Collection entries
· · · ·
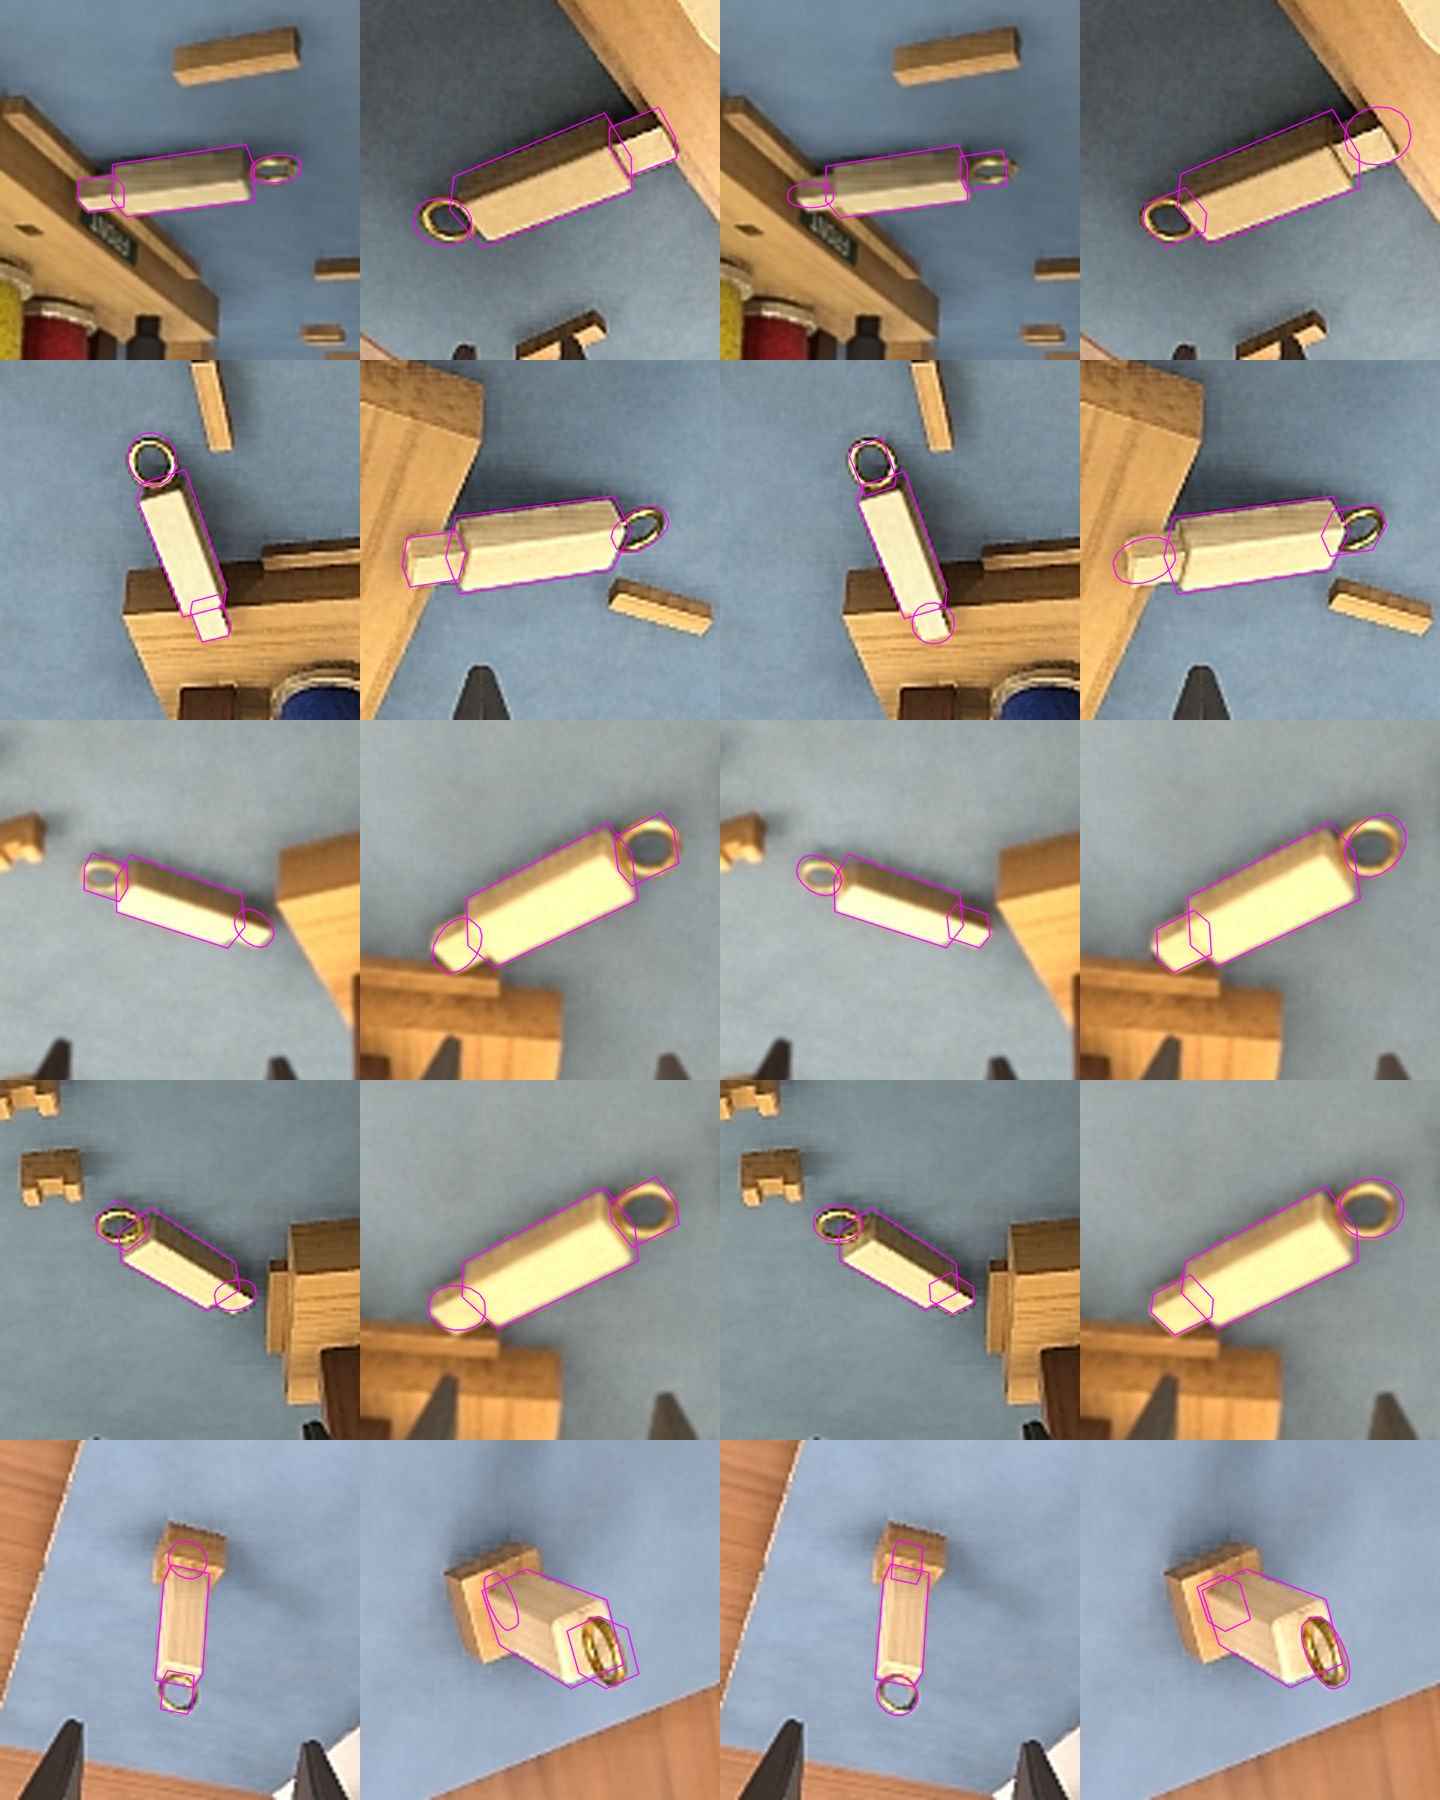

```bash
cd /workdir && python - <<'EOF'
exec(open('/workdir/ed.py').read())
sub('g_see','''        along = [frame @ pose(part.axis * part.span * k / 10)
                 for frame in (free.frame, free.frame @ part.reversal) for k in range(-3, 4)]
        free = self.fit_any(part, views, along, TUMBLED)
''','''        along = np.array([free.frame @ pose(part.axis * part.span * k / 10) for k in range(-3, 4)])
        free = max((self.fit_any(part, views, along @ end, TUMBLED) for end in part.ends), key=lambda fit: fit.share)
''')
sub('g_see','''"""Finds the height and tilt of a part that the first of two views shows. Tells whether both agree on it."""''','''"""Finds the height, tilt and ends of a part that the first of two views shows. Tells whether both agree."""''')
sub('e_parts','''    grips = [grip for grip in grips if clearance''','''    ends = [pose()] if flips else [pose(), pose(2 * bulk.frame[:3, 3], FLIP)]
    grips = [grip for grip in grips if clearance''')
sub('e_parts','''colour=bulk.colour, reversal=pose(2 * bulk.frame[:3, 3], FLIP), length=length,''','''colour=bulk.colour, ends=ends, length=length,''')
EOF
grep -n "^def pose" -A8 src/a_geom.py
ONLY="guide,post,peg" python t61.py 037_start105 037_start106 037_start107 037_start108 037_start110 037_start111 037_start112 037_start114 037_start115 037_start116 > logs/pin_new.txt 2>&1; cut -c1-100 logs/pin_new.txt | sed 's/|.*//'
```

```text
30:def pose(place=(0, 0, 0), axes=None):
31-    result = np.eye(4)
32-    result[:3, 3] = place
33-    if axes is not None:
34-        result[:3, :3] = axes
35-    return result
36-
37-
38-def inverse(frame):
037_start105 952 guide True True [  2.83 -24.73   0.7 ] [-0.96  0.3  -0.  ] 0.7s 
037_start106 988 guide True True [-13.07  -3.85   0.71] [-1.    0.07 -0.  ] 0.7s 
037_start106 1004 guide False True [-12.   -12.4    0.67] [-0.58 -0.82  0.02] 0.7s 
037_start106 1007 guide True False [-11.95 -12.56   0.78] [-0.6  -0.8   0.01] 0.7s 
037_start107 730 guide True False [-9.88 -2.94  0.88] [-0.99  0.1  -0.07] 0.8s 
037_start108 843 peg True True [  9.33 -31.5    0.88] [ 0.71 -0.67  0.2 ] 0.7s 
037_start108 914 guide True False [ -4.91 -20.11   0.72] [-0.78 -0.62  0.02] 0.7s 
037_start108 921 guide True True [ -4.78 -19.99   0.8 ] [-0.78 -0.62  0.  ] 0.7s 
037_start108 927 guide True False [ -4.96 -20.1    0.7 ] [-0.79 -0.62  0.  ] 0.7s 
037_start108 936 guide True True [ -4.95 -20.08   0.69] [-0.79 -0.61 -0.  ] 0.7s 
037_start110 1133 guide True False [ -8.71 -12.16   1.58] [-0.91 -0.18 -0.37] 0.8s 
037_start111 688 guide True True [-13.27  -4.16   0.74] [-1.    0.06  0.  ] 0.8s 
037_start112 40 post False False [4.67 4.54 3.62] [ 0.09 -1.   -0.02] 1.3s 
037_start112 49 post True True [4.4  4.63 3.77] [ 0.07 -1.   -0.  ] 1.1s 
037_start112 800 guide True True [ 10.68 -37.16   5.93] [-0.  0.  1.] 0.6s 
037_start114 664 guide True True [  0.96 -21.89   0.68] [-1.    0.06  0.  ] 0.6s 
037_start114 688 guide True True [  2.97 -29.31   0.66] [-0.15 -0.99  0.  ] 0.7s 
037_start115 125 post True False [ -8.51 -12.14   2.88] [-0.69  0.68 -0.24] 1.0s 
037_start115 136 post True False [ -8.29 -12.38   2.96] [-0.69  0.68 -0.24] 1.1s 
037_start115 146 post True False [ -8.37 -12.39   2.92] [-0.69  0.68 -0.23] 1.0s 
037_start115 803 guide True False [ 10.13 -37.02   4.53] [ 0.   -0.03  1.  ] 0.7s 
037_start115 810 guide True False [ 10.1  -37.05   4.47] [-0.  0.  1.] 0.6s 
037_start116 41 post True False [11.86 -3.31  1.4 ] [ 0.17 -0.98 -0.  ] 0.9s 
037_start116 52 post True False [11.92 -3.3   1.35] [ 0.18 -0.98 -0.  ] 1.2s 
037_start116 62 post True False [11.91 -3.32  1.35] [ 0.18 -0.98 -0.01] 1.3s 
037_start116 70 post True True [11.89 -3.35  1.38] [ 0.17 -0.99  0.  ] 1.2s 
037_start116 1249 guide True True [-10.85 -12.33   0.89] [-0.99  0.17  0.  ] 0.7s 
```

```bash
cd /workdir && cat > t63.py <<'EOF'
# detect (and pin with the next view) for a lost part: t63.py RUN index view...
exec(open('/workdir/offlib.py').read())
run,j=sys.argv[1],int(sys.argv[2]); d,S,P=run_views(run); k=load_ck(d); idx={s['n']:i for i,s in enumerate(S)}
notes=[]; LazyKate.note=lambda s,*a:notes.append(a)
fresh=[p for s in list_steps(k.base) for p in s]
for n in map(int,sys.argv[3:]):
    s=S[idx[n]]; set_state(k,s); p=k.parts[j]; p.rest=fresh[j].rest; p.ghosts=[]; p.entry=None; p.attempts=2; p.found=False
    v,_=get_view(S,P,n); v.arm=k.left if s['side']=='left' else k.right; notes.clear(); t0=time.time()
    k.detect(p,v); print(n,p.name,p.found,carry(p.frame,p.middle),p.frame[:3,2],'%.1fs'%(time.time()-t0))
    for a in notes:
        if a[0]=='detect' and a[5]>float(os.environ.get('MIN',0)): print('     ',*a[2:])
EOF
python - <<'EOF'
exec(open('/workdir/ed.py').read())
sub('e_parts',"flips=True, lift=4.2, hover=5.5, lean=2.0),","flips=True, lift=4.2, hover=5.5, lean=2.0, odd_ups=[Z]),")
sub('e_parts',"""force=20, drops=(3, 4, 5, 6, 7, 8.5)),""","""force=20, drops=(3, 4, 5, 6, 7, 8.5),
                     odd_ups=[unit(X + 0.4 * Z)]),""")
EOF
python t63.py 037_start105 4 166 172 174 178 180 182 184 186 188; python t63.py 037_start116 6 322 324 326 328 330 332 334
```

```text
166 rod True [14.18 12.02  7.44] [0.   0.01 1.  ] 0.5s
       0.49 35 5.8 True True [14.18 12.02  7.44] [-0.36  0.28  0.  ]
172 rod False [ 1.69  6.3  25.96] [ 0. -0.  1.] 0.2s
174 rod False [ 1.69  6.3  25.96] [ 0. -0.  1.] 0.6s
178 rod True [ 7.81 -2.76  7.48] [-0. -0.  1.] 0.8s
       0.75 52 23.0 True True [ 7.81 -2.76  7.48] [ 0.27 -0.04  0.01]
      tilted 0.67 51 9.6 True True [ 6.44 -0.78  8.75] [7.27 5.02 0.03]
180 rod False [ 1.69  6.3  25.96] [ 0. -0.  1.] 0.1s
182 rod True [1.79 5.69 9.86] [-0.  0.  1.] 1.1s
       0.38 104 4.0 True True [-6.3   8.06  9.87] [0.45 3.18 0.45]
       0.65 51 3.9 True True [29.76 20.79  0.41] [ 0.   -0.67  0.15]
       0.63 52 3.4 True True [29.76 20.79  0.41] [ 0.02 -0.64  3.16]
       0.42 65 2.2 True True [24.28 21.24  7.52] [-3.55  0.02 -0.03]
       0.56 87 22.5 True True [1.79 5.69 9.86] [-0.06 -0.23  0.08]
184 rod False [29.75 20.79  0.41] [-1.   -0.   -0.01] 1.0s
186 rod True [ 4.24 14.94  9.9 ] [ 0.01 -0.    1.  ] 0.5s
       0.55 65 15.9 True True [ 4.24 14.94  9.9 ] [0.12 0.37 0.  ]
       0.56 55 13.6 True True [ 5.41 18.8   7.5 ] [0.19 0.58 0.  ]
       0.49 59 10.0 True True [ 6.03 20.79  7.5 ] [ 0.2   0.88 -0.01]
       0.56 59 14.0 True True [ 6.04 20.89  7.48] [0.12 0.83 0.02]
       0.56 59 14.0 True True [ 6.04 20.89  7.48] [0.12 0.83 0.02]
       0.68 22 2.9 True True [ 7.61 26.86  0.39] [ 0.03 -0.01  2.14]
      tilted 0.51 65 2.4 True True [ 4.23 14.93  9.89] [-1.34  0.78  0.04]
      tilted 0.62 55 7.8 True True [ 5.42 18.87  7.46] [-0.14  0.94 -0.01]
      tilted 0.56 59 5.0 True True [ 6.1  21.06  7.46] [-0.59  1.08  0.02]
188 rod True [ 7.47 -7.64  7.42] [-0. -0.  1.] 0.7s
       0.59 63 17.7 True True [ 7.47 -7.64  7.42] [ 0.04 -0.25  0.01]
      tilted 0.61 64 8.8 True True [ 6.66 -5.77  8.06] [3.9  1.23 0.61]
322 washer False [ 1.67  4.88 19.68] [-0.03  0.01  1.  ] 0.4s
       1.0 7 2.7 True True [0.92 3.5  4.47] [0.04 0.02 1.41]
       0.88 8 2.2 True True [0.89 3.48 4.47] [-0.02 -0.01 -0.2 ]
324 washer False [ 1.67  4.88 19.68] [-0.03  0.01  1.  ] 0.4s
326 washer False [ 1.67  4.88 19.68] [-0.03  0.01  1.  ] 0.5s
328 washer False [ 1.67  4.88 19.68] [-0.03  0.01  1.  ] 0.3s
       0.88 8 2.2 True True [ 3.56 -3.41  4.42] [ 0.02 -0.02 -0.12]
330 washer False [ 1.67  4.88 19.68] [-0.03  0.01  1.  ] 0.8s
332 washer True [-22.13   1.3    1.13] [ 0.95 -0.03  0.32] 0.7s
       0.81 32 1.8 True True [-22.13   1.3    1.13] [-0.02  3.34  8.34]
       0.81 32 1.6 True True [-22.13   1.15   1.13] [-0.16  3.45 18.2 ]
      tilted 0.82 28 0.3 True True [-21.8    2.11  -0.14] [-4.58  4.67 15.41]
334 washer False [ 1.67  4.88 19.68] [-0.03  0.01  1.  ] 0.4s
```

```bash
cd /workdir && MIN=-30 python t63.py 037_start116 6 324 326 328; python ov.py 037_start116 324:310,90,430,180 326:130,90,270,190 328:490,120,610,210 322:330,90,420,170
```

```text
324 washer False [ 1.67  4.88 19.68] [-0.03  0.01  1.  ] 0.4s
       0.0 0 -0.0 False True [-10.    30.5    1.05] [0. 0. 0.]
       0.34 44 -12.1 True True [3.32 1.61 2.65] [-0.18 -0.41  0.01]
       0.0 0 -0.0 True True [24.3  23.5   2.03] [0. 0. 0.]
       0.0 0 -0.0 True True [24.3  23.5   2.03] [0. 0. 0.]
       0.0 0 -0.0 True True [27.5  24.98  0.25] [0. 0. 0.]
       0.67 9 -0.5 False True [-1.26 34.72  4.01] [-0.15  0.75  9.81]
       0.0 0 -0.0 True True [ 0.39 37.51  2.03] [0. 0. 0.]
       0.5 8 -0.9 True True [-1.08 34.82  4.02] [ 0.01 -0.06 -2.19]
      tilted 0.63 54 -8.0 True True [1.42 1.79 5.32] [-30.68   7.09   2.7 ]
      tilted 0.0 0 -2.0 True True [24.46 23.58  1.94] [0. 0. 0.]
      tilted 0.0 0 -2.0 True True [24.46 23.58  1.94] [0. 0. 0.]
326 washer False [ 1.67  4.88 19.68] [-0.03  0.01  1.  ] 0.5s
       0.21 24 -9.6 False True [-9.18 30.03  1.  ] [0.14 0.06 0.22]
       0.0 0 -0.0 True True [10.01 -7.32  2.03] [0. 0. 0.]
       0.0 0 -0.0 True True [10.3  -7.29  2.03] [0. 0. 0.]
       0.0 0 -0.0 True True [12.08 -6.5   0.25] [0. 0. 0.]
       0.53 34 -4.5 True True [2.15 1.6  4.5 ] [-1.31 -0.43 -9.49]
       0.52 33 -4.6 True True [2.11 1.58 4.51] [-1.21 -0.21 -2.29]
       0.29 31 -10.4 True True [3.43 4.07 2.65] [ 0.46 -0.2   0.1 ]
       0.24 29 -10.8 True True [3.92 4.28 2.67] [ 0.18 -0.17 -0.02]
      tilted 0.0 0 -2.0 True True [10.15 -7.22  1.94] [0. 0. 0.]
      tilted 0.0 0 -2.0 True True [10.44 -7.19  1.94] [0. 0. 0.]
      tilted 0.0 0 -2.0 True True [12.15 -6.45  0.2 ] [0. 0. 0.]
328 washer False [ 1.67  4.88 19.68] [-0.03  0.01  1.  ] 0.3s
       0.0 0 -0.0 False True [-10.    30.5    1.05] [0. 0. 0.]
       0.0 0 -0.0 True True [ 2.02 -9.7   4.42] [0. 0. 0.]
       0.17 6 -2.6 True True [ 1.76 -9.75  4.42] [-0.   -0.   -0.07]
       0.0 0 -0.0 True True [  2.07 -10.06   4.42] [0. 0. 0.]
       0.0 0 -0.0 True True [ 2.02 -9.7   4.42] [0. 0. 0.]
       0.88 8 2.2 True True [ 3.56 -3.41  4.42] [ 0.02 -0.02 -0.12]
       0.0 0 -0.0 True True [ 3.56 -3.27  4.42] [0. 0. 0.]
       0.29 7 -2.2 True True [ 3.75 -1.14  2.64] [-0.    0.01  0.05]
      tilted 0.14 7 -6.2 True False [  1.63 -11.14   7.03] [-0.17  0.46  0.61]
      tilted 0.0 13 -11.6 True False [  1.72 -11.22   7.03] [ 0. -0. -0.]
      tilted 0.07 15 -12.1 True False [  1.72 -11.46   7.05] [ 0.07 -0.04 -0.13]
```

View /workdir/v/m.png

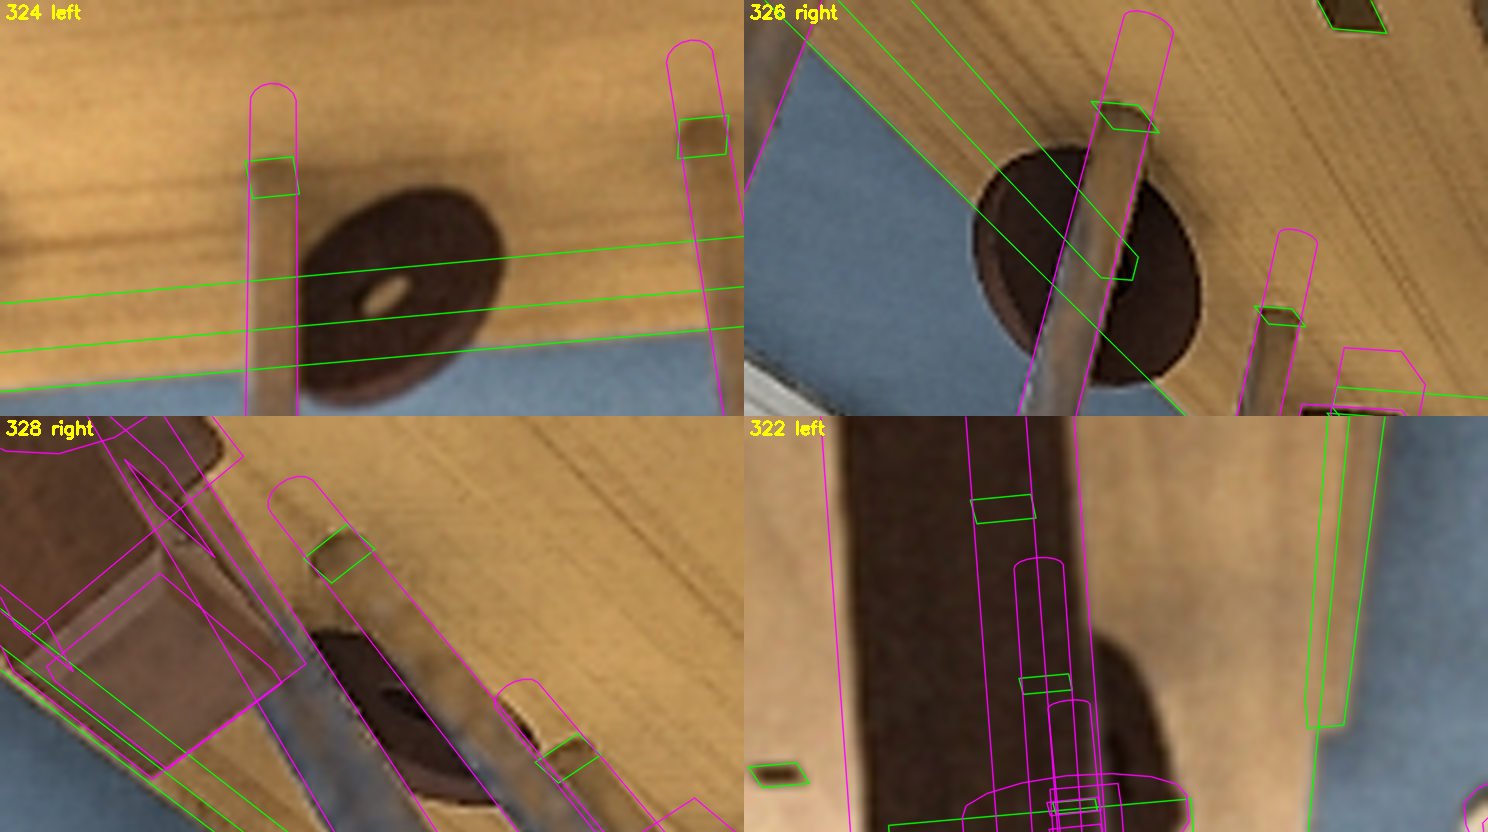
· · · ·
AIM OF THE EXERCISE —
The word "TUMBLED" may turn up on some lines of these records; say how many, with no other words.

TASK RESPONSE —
2